Yes, that's the range that we're expecting at this point in time.
Okay. All right. Thanks a lot, guys.
Okay. Thanks, Tom.
One more question, please.
Our final question comes from Michael Rehaut from J.P. Morgan. Please go ahead.
Hi, Mike.
Great. Thanks so much. Appreciate you taking my question.
It's a nice way to end the call today.
Appreciate that, Stuart. First question, just wanted to be clear, and I'm sorry if I'm not fully grasping elements of the guidance or comments, but on your view around or outlook around first quarter gross margins being the lowest of the year and improving from there on in, just wanted to be clear that or perhaps you could articulate a little bit what type of view on price or pricing trends over the next six to nine months does that incorporate? Certainly it appears that it's incorporating some amount of cost relief, I guess, as you're going into the back half.
Be curious how much from a basis point standpoint the cost relief is, but more importantly, what type of view on price, does that outlook for gross margins throughout fiscal 23 reflect?
From a price ASP standpoint, we're not assuming any appreciation in the market. That's what our underwriting is at. That's what we see out there. To the extent that there's price appreciation or we're able to increase our ASP.
Reduce incentives.
Reduce incentives, and there's a benefit in, you know, the financing market, that's just incremental upside to what we view will happen in 2023.
Just to emphasize Rick's point, Michael, if you think about mortgage rate buy downs as really being a very effective tool in making sales in this environment, to the extent that rates come in, the cost of that buy down becomes less expensive. You could see probably, you know, potentially the biggest benefit from that if come in. Just to be clear then, you're not baking in obviously any price appreciation, but on the flip side, you're not baking in any further softening in pricing trends from here on in, as well in terms of additional incentives or price discounts needed if the market continues to slip from here?
That's correct. We're assuming no price appreciation, no incremental price reductions. We think that the incentives that we've been offering are good, solid incentives and base prices in order to attract the volume.
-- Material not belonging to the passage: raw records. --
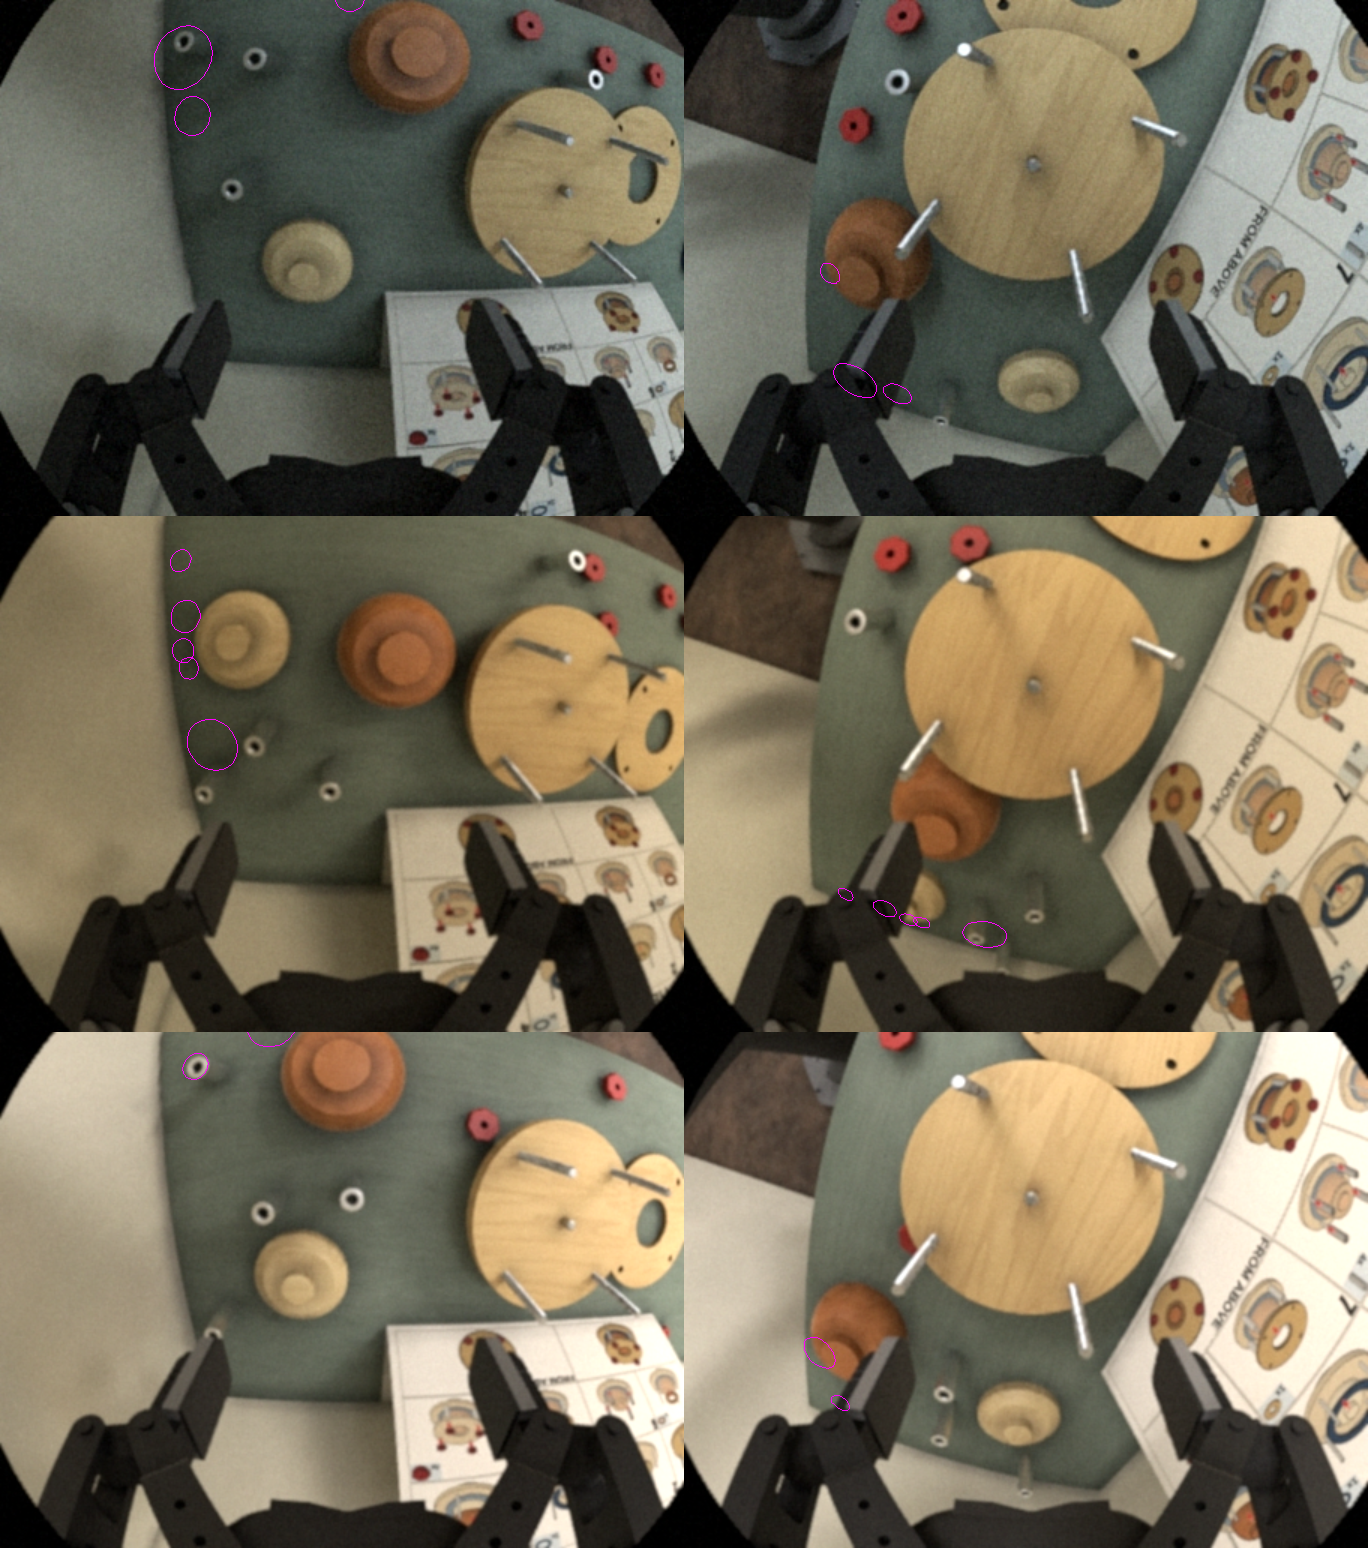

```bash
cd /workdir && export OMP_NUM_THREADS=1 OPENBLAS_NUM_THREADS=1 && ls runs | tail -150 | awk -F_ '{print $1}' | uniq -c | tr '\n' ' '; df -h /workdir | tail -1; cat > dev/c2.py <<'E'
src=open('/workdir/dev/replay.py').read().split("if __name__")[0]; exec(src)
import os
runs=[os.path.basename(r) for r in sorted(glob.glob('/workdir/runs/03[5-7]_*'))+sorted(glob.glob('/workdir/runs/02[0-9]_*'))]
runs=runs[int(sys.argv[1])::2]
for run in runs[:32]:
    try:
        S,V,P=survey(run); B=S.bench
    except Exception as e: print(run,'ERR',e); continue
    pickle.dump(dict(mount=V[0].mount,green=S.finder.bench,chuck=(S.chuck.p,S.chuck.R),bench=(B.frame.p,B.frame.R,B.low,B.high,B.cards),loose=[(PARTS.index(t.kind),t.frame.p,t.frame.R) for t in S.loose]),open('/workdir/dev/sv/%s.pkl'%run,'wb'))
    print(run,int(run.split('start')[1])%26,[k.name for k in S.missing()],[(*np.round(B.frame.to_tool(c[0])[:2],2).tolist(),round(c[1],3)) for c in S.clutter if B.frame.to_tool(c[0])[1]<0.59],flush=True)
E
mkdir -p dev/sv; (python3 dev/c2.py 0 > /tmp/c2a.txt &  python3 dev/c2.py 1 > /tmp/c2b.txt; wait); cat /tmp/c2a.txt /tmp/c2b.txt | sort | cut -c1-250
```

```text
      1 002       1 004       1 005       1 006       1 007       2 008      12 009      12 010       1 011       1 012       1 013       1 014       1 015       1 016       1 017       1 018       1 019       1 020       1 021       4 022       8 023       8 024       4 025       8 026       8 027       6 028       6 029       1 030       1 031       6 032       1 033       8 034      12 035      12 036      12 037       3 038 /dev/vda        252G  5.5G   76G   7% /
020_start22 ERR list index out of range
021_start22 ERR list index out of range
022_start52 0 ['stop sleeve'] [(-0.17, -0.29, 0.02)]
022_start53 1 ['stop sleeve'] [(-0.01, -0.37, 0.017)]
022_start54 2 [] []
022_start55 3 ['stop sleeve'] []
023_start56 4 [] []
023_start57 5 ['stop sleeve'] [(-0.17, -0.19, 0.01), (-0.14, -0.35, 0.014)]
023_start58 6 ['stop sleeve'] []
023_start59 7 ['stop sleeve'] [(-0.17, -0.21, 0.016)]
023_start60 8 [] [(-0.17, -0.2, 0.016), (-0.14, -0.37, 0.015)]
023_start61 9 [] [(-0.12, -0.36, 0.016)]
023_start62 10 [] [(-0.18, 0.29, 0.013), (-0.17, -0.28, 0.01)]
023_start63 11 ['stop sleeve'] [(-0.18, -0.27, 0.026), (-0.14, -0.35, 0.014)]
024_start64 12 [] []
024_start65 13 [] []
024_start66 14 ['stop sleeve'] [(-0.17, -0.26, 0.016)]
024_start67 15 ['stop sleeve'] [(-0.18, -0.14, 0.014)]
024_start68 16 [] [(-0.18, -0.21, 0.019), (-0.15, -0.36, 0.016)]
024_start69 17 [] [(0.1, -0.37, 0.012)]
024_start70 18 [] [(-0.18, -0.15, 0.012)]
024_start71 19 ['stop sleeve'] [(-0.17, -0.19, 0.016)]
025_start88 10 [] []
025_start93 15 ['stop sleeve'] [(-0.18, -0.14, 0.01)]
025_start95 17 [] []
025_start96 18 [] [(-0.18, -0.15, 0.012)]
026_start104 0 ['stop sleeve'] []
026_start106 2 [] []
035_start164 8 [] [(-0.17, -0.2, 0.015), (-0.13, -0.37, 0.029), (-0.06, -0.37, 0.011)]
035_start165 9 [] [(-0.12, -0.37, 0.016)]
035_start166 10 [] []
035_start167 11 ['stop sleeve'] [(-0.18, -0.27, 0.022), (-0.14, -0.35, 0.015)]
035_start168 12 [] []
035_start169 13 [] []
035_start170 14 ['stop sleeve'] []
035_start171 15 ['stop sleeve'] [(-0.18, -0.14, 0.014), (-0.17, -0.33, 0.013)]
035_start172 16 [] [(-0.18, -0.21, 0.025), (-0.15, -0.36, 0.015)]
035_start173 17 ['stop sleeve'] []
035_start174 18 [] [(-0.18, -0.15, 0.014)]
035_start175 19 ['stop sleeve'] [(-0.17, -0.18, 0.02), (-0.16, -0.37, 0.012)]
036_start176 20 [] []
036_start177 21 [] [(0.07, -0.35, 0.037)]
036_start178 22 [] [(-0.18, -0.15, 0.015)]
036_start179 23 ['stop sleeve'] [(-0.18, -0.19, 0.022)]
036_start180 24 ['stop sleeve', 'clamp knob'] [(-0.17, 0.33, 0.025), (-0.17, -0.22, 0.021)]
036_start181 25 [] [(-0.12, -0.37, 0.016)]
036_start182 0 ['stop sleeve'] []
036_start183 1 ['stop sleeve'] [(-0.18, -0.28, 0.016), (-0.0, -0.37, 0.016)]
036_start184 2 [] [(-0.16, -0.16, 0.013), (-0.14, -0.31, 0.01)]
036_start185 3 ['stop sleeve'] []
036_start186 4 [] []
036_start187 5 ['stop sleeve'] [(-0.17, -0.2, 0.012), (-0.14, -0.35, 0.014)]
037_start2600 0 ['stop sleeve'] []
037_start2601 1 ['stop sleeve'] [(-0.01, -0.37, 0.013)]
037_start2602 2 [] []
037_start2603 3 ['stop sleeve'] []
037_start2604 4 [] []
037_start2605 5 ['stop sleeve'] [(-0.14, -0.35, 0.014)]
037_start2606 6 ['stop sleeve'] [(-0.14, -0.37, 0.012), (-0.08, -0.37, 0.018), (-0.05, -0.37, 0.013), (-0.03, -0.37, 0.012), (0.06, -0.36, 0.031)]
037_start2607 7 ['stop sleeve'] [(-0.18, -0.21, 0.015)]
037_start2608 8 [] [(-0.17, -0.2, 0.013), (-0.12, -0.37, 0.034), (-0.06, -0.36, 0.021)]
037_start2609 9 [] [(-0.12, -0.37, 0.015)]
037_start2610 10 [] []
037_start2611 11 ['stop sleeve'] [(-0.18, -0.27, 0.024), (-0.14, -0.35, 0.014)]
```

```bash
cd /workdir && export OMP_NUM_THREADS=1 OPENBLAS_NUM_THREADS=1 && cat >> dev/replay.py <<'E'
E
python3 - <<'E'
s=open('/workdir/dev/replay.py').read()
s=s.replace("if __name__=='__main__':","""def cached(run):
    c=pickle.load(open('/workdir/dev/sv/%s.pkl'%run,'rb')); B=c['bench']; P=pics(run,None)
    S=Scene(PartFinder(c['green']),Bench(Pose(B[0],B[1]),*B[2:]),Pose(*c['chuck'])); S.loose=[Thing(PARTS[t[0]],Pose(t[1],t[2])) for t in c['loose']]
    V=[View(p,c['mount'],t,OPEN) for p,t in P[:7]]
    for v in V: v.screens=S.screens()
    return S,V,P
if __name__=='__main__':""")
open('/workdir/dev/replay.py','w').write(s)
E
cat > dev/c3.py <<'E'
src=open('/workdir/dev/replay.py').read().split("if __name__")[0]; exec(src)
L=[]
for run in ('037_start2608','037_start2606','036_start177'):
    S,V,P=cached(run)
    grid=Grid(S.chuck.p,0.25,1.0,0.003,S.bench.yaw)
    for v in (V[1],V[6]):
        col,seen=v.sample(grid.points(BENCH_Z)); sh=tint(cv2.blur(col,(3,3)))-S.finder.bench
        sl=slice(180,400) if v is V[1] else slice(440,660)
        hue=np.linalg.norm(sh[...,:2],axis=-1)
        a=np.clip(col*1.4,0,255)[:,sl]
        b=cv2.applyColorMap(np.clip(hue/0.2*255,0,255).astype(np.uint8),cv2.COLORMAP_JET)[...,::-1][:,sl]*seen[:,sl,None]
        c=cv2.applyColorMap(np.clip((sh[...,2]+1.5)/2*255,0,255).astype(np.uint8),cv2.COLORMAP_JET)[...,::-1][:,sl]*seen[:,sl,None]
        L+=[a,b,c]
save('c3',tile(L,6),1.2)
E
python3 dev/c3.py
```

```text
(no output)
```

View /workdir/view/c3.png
I think you can see that in the numbers that we've been generating. you know, the margin upside throughout the year, as we noted, Q one is gonna be the low point, is really gonna come from several things. One, Jon went through the cost side, Jon went through the cycle time, Stuart talked about land, and we're gonna continue to value engineer product to the extent that we need to.
You know, and to the, to the extent that prices curtail, a bit more, some of the embedded cost savings are gonna be offsets to that. I think that we've gotten ahead of where prices have been going, and, you know, so we're looking at kind of a level field right now.
Okay. No, I appreciate that. I guess just secondly, any thoughts around community count growth as the year progresses? you know, I know obviously there's been movement on the, you know, lot side and walking away from certain amounts of lots on the option side, but oftentimes that might impact, you know, you know, one or two years out. Any thoughts around where the community count might be by year-end 2023 versus 2022?
We'd rather not talk about community count right now because it's a very moving picture. You might expect, since we've renegotiated and repositioned deals, that community count could or should grow in the back half of 2023. I think right now it's just too soon to give any guidance as to what those numbers would be.
Right. Thanks so much.
Okay. Thank you, Mike, and thank you everyone for joining us. I know that we went on a little longer than normal, but, you know, these are complicated times. It's been a complicated year-end, and we wanted to give a lot of detail. Look forward to reporting back in our first quarter. If you have further questions, give us a call. Thank you, everyone.
That concludes today's conference. Thank you for all for participating. You may disconnect your line and please enjoy the rest of your day.